Joaquin Phoenix fa un lavoro straordinario come straordinario fu quello di Heath Ledger e come mi ha giustamente fatto notare un amico, mette una grande tristezza immaginare cosa avrebbe potuto fare lui con tutto questo spazio, questo spazio immenso, che è stato regalato a Phoenix in questo film.

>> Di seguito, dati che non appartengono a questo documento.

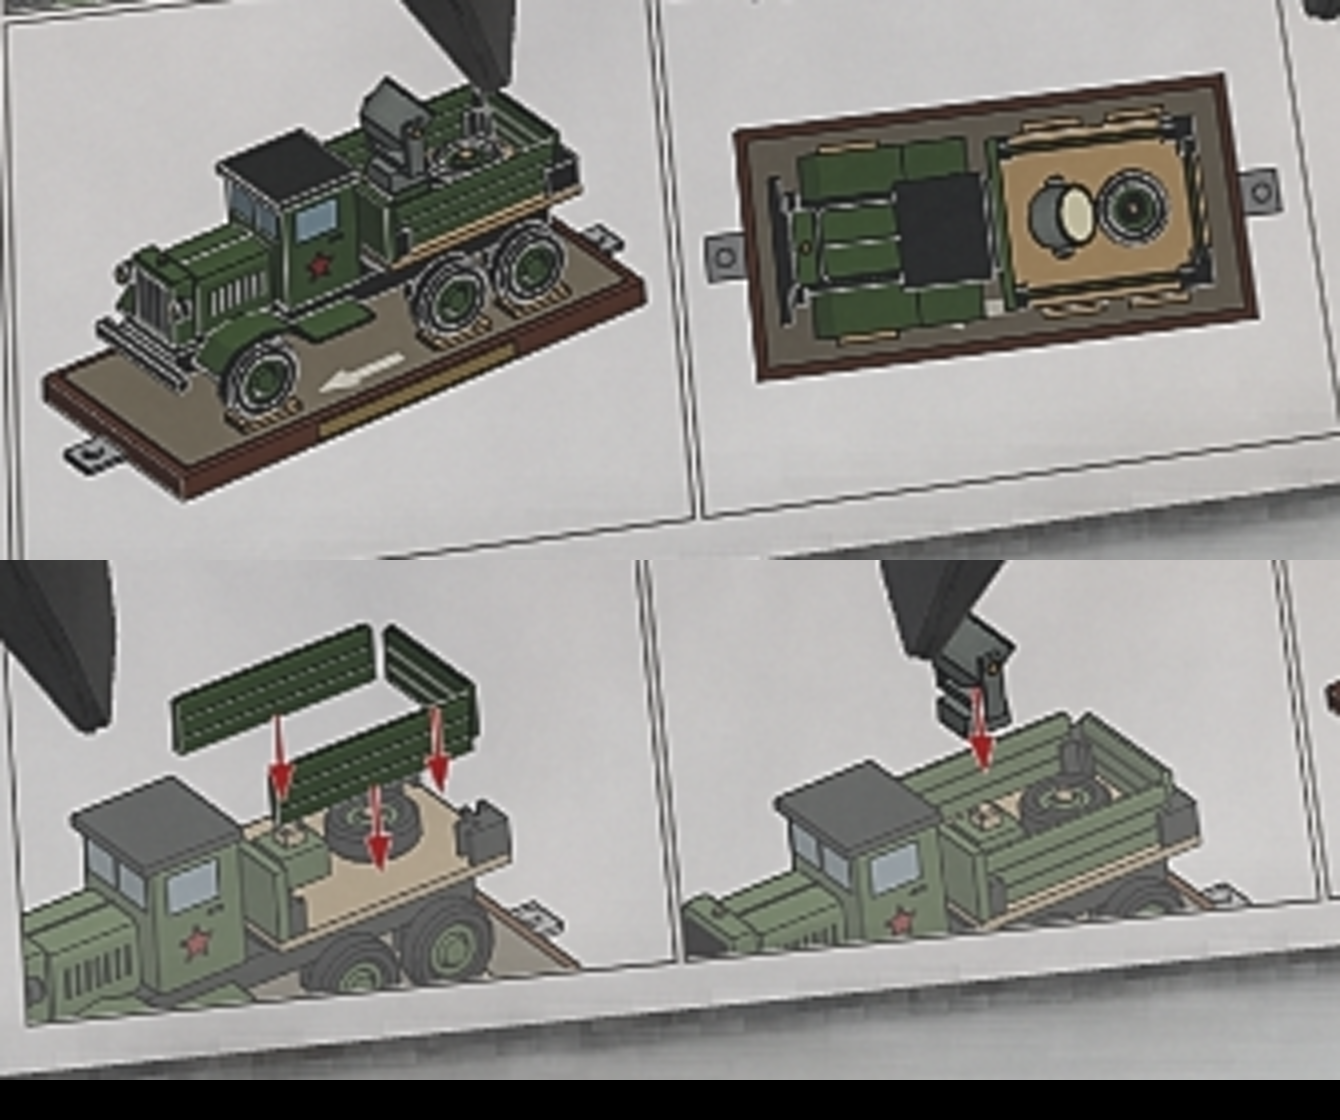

Il film è fondamenalmente un ritratto, strettissimo (forse per qualcuno un po’ troppo stretto), di Arthur Fleck ovvero Joker prima di Joker. O fino all’inizio di Joker.
È una persona che soffre in qualsiasi momento della sua vita, che si trascina giorno dopo giorno sempre più piegato verso il basso, sempre più magro. Lo circonda la povertà, la malattia della madre e la sua malattia. Danni celebrali che poi scopriamo essere dovuti a violenze che portano attacchi violenti di risate anche quando non ci sarebbe niente da ridere. Attacchi imbarazzanti, invalidanti, recepiti dall’esterno, da persone che difficilmente si prendono la briga di scambiare un sorriso con uno sconosciuto, come strani e pericolosi, un fastidio da spegnere come fosse una radio. E lui ci prova, a spegnersi, le scene in cui Joaquin Phoenix prova a smettere di ridere e la risata si mischia al pianto fino quasi a soffocarlo sono state per me le più difficili da affrontare. Quelle durante le quali mi sarei girata per non guardare. Perché una delle frasi che più mi hanno colpito del film è “The worst part of having a mental illness is people expect you to behave as if you don’t.” Esattamente. La malattia mentale è vista spesso e volentieri come una questione di mancanza di volontà, di mancanza di impegno per guarire come se una persona con il cancro venisse accusata di non impegnarsi abbastanza. Inconcepibile no? Perché quindi dovrebbe essere diverso per la depressione o altre patologie legate alla salute mentale?
Ma lo è.
E forse sarà che la cosa un po’ mi coinvolge, questa domanda Joaquin Phoenix te la spara dritta in faccia per tutto il film ed è la parte di questo personaggio con cui mi è difficile non empatizzare.

La normalità, questa fastidiosa normalità che lo spinge ad inventarsi una vita che non ha, una carriera a cui non può aspirare. A chiedersi se forse la sua morte avrebbe più senso della sua vita (“I hope my death will make more cents than my life”, cents che si pronuncia in modo simile a sense).

Ma poi scopre ciò che gli è stato nascosto per tutta la vita e che lo lega indissolubilmente a Batman e da lì parte la sua spirale discendente in cui l’odio nei confronti di un mondo che l’ha rifiutato e che rifiuta il suo sorriso deridendolo si tramuta in violenza cieca, feroce, irrefrenabile. Ma proprio nel bel mezzo di questa trasformazione c’è una scena poetica, un tributo a chi ha ispirato forse la performance di Phoenix ovvero Charlie Chaplin. Buio in sala, Arthur che vestito da maschera del teatro osserva una scena di “Tempi Moderni” e sorride, estasiato. Le citazioni che riguardano Chaplin non finiscono qui, con l’utilizzo di Smile nella colonna sonora, come già detto in alcune movenze di Phoenix e negli ultimissimi secondi della pellicola.

Il film è bello, simile a Dark Knight sotto diversi aspetti. Ne ho amato molto, a parte ovviamente la performance enorme di Joaquin Phoenix, fotografia e montaggio e la colonna sonora a tratti inaspettata. Un quasi capolavoro, perché difetti ne ha e forse proprio legati all’inevitabile confronto con Nolan.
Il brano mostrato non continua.